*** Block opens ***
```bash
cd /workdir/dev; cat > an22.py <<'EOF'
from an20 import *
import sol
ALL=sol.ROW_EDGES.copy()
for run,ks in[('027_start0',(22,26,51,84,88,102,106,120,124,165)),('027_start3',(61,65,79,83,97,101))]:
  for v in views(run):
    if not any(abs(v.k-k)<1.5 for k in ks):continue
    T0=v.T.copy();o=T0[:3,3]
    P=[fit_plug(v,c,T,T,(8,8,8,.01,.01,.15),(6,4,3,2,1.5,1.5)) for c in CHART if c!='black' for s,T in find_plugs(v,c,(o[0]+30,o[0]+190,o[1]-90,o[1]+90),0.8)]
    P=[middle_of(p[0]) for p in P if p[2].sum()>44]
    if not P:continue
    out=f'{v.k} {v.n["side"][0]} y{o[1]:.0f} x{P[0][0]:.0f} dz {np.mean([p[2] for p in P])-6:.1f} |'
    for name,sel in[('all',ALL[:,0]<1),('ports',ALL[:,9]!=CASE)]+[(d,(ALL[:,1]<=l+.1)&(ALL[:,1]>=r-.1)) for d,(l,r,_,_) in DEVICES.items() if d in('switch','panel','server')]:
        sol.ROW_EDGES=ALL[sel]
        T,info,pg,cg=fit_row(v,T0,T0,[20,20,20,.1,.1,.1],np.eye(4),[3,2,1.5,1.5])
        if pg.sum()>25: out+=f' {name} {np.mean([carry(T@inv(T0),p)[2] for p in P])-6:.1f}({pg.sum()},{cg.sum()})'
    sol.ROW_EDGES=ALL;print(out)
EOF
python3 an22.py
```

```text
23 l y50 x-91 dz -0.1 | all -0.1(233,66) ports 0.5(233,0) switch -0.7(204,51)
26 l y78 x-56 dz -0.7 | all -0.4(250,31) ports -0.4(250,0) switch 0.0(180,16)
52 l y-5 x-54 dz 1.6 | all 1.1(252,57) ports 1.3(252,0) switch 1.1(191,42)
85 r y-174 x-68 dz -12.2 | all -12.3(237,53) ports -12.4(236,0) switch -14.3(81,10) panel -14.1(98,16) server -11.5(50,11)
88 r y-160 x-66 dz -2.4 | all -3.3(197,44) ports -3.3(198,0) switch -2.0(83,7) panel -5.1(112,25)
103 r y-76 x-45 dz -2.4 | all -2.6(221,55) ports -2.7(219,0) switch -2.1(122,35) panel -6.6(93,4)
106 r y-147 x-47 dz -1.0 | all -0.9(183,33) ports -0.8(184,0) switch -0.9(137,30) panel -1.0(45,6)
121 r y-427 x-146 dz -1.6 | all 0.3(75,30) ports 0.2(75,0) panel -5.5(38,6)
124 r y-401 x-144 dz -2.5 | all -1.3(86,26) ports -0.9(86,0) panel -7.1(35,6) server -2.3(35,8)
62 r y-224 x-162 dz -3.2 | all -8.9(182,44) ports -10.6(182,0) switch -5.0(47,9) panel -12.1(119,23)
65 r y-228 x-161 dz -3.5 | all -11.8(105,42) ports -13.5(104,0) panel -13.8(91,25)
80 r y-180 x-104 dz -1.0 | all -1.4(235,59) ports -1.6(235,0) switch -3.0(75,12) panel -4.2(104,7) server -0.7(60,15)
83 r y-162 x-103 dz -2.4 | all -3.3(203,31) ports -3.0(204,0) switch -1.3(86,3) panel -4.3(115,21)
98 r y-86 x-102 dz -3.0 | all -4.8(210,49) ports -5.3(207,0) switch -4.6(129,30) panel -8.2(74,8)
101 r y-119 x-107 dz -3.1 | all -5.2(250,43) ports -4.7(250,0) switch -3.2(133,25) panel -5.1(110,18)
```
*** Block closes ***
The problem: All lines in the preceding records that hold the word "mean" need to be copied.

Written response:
    out=f'{v.k} {v.n["side"][0]} y{o[1]:.0f} x{P[0][0]:.0f} dz {np.mean([p[2] for p in P])-6:.1f} |'
        if pg.sum()>25: out+=f' {name} {np.mean([carry(T@inv(T0),p)[2] for p in P])-6:.1f}({pg.sum()},{cg.sum()})'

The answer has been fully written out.